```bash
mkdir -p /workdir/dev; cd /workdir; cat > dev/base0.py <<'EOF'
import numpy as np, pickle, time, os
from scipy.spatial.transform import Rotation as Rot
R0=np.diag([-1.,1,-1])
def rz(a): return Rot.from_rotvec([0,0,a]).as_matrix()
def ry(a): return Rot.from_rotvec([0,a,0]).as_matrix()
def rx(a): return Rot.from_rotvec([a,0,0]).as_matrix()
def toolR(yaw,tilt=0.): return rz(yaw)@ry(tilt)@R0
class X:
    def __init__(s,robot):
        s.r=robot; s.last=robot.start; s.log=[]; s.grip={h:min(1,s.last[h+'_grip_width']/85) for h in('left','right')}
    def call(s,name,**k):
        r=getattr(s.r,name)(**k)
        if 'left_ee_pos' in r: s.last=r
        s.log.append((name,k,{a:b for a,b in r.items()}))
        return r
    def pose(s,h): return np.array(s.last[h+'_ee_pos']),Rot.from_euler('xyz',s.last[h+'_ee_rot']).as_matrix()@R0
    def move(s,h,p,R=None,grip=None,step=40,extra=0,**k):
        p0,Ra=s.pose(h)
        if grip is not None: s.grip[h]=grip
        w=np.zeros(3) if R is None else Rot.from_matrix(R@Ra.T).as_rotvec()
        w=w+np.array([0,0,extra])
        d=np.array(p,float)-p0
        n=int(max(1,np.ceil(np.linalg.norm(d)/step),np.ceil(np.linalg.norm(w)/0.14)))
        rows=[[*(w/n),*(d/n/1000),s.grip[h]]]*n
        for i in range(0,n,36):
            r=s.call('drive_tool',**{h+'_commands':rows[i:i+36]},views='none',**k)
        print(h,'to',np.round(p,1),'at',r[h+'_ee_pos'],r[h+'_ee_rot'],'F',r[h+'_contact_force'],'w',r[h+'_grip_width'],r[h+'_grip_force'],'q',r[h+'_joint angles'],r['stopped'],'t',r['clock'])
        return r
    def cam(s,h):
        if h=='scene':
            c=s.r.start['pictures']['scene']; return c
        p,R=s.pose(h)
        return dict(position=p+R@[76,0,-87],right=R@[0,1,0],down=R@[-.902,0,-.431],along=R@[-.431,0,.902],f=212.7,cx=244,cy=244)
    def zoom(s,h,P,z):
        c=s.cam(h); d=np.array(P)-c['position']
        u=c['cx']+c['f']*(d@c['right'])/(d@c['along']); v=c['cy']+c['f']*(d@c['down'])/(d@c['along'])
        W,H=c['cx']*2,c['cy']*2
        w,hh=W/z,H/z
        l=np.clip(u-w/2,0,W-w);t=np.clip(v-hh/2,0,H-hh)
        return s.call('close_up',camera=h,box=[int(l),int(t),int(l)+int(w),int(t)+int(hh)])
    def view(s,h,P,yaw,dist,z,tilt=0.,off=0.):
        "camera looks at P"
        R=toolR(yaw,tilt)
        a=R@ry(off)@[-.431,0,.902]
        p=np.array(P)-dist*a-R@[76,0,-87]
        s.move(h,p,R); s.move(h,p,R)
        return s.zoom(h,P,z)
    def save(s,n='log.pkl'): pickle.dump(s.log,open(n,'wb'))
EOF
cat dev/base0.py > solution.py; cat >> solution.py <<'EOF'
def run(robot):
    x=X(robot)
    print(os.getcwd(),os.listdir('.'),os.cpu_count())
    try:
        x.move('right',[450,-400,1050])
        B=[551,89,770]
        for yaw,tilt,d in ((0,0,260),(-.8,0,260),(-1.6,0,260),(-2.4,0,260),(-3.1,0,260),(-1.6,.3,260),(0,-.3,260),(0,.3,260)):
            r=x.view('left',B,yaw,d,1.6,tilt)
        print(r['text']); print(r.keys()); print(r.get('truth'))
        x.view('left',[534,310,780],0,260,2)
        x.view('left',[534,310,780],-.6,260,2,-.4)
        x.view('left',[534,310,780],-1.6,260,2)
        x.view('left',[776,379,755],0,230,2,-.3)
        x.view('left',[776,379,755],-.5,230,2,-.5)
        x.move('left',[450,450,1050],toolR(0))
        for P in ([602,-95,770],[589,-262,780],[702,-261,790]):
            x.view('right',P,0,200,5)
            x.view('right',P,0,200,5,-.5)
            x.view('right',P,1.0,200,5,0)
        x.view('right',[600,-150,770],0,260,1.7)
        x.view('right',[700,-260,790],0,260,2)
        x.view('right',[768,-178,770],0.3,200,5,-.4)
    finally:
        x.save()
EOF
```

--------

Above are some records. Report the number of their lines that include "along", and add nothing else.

2